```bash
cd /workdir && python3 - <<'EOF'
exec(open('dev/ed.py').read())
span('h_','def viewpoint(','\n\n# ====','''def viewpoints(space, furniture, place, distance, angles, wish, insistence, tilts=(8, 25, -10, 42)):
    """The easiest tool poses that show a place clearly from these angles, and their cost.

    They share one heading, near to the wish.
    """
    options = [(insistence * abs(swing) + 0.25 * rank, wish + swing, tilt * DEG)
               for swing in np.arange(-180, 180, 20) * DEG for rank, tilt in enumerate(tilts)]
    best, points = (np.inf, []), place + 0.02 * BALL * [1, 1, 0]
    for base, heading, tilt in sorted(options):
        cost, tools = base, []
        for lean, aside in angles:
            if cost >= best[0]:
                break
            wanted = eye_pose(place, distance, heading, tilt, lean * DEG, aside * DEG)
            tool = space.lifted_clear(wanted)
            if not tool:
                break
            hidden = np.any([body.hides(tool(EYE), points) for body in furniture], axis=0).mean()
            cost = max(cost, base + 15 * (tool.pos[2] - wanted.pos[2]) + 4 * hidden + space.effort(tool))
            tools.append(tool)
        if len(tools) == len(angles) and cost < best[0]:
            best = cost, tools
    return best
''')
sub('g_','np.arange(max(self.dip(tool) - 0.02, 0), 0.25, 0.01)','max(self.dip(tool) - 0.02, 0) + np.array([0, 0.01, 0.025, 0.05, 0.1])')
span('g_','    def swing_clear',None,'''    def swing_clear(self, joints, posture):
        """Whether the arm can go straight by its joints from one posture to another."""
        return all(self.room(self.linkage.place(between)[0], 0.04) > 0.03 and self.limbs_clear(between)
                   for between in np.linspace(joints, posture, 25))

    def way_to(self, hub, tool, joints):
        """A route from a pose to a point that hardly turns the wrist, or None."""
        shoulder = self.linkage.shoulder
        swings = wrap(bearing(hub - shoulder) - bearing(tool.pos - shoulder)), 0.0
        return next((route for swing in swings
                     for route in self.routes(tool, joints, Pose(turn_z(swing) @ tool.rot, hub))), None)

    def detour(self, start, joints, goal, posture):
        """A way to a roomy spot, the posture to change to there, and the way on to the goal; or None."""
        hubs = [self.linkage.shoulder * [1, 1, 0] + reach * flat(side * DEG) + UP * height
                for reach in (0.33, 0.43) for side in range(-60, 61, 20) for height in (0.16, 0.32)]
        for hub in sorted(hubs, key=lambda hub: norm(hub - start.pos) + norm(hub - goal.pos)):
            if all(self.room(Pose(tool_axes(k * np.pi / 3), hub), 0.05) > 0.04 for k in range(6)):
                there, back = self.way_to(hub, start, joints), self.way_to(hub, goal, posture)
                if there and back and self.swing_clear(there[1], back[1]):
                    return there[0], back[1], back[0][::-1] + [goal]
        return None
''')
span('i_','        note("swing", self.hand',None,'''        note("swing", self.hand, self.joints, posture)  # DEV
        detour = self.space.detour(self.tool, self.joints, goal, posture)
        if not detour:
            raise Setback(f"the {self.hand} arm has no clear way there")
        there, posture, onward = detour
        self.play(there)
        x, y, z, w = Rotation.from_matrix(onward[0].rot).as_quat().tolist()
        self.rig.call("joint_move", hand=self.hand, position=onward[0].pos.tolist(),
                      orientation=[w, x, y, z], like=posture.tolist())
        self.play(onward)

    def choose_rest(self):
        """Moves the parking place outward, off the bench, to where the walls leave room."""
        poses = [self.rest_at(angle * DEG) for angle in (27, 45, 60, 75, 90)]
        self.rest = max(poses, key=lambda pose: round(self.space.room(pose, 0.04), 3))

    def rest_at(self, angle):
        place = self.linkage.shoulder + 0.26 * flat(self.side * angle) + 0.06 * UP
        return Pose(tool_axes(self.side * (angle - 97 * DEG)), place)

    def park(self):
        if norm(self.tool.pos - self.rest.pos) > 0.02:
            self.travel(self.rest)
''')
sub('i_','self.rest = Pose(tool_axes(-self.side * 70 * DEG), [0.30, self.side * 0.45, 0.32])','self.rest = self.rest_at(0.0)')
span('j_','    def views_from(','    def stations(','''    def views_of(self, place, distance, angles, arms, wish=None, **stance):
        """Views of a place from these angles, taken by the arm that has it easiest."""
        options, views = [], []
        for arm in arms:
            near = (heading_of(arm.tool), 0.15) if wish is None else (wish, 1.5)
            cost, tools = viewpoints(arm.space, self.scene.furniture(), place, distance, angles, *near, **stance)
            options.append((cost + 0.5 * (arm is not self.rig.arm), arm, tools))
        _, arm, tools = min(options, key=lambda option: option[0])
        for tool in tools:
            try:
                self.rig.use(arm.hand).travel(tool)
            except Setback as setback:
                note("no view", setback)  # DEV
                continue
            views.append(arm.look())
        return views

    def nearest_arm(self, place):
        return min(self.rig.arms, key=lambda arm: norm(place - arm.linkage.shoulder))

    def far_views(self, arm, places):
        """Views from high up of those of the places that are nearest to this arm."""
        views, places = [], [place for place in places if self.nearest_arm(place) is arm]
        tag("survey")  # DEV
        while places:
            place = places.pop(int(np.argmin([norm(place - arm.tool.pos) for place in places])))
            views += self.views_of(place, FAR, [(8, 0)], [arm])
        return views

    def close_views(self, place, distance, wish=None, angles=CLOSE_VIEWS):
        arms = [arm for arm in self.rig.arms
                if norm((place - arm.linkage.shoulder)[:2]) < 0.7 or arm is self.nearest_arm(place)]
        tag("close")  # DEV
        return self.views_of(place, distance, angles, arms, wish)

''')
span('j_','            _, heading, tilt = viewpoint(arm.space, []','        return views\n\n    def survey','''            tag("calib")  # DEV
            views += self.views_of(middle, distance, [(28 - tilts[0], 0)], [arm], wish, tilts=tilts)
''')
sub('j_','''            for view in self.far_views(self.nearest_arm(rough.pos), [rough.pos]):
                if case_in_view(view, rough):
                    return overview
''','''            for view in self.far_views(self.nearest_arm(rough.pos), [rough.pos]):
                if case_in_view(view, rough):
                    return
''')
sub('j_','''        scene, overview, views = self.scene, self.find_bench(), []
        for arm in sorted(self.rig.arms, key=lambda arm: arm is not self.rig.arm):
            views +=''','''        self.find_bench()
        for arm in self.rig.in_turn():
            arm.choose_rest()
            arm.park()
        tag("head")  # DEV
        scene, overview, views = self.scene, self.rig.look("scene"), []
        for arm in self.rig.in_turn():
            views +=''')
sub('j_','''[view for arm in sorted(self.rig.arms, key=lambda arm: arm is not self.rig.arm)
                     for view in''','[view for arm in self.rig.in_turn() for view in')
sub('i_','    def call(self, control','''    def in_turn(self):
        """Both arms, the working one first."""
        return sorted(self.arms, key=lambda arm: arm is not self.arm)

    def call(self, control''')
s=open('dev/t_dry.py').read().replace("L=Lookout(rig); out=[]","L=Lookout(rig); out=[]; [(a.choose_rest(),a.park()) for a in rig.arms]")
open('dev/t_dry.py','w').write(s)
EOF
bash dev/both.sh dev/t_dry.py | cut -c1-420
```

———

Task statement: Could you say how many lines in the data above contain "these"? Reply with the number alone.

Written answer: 2